Stack images into one animated GIF
Got a folder of frames and want them to play as a loop? Drop them in. Each image becomes a frame, and the frames stitch together into a single animated GIF you can download in a couple of clicks.
Works great for a quick logo animation, a before-and-after flip, a short product spin, or a meme you exported frame by frame. Anything that’s a sequence of still images can become a GIF here.
The whole thing runs in your browser. Your images get drawn onto a canvas, quantized to a 256-color palette with the gifenc library, and encoded into a GIF locally. No upload step. No server. The files never leave your machine, which matters when the frames are screenshots of an internal dashboard or photos you’d rather not hand to some random web service.
How to put one together
- Drop your images onto the box, or click to browse.
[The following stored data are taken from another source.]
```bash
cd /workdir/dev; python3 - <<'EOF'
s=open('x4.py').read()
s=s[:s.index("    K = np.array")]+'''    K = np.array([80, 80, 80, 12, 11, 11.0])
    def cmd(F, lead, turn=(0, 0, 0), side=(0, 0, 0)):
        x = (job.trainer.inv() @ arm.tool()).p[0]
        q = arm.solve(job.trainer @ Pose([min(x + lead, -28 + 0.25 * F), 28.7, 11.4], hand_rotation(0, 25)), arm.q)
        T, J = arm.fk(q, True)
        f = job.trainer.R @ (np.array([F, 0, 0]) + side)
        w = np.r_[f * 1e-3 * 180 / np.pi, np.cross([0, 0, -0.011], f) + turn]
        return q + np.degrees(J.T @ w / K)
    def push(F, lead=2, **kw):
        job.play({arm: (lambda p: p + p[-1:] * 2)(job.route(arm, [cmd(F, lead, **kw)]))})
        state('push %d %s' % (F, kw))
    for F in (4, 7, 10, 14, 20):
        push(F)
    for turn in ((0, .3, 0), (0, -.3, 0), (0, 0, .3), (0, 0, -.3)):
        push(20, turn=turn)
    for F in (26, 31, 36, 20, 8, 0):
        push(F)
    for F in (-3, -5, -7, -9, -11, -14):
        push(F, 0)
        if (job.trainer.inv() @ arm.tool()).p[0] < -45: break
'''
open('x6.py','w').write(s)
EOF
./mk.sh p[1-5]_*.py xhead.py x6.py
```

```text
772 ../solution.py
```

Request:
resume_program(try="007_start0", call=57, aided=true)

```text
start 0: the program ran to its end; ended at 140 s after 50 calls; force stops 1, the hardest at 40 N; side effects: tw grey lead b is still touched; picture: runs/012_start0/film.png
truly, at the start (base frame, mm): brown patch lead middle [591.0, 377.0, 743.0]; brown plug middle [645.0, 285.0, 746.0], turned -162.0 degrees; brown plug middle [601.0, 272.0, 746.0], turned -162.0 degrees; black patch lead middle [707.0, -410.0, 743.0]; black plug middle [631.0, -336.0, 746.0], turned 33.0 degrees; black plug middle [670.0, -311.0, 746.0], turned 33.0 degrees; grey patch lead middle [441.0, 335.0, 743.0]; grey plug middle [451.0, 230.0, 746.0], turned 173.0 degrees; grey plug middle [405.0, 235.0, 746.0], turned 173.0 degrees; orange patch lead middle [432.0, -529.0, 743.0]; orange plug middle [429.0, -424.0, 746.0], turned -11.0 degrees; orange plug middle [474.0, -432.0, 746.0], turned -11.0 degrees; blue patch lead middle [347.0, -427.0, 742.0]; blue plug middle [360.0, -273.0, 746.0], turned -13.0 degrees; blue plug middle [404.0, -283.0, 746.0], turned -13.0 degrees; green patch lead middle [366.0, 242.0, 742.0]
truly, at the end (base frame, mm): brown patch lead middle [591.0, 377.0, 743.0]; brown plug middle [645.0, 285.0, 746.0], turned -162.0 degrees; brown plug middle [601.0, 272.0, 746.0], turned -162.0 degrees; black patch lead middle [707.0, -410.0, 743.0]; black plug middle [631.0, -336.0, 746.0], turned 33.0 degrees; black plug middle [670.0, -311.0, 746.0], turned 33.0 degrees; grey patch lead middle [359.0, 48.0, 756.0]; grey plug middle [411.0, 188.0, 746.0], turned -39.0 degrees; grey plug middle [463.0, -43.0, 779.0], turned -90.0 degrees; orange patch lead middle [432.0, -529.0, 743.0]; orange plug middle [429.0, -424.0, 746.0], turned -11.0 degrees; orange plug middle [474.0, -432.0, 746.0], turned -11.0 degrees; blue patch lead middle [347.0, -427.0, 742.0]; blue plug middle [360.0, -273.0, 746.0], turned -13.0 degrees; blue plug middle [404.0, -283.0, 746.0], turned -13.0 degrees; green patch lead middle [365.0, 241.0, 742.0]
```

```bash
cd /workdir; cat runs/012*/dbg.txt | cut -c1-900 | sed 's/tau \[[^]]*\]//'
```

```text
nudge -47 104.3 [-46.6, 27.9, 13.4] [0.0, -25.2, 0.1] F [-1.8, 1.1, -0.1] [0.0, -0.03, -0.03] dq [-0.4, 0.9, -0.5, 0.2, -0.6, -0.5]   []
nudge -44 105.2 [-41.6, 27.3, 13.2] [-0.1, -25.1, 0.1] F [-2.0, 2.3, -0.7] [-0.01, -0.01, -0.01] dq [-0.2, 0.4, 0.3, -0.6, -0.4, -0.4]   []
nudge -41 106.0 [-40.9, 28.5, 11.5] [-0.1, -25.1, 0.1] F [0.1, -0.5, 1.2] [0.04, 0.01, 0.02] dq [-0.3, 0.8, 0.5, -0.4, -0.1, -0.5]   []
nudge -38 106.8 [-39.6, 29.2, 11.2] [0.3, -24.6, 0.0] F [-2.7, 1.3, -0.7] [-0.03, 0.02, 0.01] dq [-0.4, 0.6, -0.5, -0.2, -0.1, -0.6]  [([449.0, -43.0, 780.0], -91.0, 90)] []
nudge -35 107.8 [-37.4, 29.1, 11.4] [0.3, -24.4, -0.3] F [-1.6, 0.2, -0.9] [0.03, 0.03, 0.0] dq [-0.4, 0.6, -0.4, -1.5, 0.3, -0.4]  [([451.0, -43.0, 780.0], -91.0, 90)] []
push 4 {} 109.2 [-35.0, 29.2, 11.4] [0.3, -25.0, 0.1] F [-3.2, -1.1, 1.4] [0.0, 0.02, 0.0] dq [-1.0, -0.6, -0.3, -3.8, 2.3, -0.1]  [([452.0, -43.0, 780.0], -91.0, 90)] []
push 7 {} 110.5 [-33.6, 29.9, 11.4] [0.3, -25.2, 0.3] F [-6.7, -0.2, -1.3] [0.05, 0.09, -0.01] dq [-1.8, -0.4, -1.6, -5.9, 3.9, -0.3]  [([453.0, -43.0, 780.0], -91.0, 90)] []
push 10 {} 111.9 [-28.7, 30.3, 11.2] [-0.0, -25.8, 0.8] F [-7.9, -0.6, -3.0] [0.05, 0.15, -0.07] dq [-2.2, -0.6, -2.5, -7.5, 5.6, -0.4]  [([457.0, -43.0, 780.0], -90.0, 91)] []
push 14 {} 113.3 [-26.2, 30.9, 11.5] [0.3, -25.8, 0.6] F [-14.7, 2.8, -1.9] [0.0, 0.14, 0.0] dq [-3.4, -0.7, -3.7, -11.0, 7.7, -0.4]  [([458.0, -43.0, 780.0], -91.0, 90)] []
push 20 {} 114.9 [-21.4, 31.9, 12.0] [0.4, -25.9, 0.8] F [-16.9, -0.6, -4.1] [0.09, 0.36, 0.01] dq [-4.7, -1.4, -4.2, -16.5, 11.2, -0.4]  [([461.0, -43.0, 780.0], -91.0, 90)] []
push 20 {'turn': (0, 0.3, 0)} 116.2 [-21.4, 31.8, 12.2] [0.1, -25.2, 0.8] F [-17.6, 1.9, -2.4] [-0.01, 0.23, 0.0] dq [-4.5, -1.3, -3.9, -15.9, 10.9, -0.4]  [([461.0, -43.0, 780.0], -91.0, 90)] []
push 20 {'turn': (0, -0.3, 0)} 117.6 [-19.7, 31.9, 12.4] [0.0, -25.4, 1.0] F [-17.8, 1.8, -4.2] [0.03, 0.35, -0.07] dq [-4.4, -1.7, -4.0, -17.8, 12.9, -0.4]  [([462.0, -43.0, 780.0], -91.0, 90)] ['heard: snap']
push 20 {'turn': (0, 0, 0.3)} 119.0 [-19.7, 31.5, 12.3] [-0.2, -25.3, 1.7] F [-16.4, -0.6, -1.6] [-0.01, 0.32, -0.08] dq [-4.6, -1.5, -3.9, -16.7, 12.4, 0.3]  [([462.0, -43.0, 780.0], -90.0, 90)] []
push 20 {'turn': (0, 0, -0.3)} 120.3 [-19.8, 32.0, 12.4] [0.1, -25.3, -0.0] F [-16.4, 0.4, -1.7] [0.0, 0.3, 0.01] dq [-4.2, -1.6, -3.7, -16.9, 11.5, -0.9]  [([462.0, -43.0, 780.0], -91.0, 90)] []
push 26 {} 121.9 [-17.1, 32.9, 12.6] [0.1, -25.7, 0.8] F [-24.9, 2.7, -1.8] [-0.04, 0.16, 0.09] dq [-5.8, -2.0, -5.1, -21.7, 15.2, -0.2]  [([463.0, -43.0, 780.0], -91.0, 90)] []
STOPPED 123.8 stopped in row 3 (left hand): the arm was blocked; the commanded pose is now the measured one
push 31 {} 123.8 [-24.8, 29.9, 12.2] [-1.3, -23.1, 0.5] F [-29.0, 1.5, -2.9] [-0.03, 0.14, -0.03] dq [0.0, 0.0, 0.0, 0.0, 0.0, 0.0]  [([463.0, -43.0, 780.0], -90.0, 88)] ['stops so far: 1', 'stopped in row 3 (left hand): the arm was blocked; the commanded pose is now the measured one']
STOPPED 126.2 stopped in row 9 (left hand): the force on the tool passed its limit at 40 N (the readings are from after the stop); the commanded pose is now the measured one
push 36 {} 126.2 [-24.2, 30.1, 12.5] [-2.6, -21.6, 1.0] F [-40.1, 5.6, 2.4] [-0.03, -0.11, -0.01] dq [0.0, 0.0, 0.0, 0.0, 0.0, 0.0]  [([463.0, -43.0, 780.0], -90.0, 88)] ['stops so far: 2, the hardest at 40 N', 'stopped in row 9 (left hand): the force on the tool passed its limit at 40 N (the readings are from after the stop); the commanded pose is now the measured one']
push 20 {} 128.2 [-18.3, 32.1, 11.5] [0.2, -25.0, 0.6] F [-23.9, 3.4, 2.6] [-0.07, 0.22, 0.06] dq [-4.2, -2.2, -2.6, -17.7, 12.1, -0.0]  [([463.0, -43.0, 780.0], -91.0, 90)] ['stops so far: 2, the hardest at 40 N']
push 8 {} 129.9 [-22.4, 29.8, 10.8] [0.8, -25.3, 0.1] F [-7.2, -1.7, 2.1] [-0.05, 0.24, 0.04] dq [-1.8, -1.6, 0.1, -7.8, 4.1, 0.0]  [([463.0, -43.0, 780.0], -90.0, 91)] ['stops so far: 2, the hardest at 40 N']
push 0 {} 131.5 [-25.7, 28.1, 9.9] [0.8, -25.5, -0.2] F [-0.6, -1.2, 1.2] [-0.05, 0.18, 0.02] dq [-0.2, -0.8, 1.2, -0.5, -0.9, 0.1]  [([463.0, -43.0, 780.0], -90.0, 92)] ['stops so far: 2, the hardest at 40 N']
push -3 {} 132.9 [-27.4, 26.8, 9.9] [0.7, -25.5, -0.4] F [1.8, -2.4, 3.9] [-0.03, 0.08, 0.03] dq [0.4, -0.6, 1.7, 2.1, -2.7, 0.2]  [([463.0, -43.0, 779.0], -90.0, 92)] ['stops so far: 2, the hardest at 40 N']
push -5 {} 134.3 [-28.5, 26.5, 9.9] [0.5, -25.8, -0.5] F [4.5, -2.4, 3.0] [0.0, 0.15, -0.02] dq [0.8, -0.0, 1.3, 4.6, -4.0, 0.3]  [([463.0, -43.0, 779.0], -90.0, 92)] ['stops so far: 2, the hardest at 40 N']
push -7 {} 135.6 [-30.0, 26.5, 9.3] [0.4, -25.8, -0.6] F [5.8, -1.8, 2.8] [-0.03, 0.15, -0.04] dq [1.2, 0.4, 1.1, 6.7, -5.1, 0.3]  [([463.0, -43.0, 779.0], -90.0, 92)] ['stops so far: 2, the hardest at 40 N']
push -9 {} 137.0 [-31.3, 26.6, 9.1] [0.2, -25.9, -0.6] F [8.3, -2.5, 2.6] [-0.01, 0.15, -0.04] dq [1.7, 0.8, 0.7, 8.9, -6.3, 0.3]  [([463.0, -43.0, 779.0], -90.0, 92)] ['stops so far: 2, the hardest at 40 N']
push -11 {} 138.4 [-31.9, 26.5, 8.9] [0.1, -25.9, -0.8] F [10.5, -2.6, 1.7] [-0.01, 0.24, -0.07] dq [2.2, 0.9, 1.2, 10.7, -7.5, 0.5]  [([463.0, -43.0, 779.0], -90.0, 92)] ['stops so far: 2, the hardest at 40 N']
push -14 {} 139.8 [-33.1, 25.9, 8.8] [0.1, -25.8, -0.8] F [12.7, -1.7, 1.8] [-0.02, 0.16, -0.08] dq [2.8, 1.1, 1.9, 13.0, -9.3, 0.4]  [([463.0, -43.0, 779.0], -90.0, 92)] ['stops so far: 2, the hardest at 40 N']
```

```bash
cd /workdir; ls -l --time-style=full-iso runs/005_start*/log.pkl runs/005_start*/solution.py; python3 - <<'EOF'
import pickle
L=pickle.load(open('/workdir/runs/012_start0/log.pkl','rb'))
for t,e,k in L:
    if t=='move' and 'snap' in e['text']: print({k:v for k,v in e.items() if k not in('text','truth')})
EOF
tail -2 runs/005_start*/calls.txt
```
Pick as many as you want.
- Drag the order around with the up and down arrows. Frame 1 plays first.
- Set the output width. The height follows the first image’s aspect ratio so nothing looks stretched.
- Pick a frame delay in milliseconds. 100ms is snappy, 1500ms feels like a slideshow.
- Hit Create GIF, check the preview, then Download.
Don’t like a frame? Remove it. Need to swap two? Use the arrows. The GIF rebuilds from whatever order is on screen when you click the button.
A few things worth knowing
Frame delay is per frame and applies to every frame equally. At 300ms each, ten images give you a three-second loop. Want it faster? Drop the number. Slideshow vibes? Crank it up.
There are two scaling modes. Crop to fill zooms each image so it covers the full frame, trimming the edges that hang over. Fit whole image shrinks the picture until it all fits and pads the gaps with white. Crop looks cleaner when your images are roughly the same shape. Fit is safer when they’re wildly different sizes.
Size is the thing that makes or breaks a GIF. The format caps out at 256 colors per frame and has no real compression for photos, so files balloon fast. A 640px wide, 30-frame GIF can easily hit several megabytes. Keep the width modest and the frame count reasonable if you’re posting it somewhere with limits.
Loop is on by default, so the animation repeats forever. Flip it to Plays once if you want it to stop on the last frame.
Questions people ask
Do my images get uploaded anywhere? Nope. Everything happens in your browser using canvas and the gifenc encoder. Nothing touches a server, so it works offline once the page has loaded.
What image formats can I use? PNG, JPG, WebP, and even static or single-frame GIFs. Mix and match freely. They all get redrawn onto the same canvas.
Why is my GIF so big? GIF is an old, inefficient format. Lots of frames, a wide output size, or photographic images all push the size up. Trim the frame count or drop the width to slim it down.
Can I set a different delay for each frame? Not yet. The delay is the same for every frame. For an even pace that’s usually what you want anyway.
How many images can I add? There’s no hard cap, but encoding happens on your device, so a few hundred high-res frames will take a moment and use real memory. For most loops you’ll want somewhere between 2 and 50 frames.
Does the order matter? Yep. Frames play top to bottom in the list. Reorder before you build, and the GIF follows that exact sequence.